Society makes me aware of what I lack. I remind myself of what I have. Advertisers, pundits, and politicians won’t do that. I must do that for myself.
Some interesting synchronicities have arisen in the last few weeks. I thank the universe for serendipities even if they don’t seem to make sense in this world. They may all be building to something wonderful and grand that I can’t imagine. Strange things happen every day.
Ping. The email sings. Pardon me as hope rises and I step away from typing to check what arrived.
Oh nothing. It’s an email from a fascinating company. I applied for a job there, got turned down, and ended up on their email newsletter.
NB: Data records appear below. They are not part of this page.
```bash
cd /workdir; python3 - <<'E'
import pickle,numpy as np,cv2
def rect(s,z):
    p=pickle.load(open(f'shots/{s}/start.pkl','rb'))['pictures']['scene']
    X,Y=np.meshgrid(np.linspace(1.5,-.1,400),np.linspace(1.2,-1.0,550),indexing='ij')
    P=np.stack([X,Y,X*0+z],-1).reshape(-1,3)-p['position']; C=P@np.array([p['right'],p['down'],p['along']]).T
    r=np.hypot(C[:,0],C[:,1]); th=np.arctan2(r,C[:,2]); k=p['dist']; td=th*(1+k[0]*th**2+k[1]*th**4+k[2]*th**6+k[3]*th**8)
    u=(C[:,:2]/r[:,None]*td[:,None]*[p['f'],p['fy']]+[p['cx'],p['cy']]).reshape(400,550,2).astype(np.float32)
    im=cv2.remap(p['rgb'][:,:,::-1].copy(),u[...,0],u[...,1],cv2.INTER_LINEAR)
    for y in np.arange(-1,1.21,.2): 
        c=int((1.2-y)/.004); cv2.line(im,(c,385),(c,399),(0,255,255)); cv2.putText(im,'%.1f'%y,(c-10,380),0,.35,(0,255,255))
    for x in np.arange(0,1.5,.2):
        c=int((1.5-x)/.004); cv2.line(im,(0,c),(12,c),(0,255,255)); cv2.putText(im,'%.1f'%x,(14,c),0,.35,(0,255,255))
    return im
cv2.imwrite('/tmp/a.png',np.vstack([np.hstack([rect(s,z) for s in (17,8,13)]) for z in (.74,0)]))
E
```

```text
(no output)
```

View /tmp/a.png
Great work folks. Wish I was there to help you.
I thank everyone who is crossing fingers, toes, and limbs as they hope I find a solution to my financial situation. It is touching, and I realize you may feel frustration too because you see the most you can do is to cross your fingers. The thoughts and prayers are appreciated.
Like I said, my fingers and toes are too busy to keep crossed. After my fingers type this I’ll use my toes to walk the 1.6 miles to the bus. And maybe that walk will help me unknit my furrowed brow and unclench my jaw. My finger and toe muscles may not be knotted but other muscles seem to be taking their place. Fortunately, it’s a pleasant walk through a forest and along the bay. It’s fall. The rain has stopped. (We’re supposed to get an inch or two.) The wind has calmed. (It wasn’t a hurricane but it was windy enough to shred the leaves from the trees.) The colored leaves are scattered making sure every view has a pointilist’s attention to detail.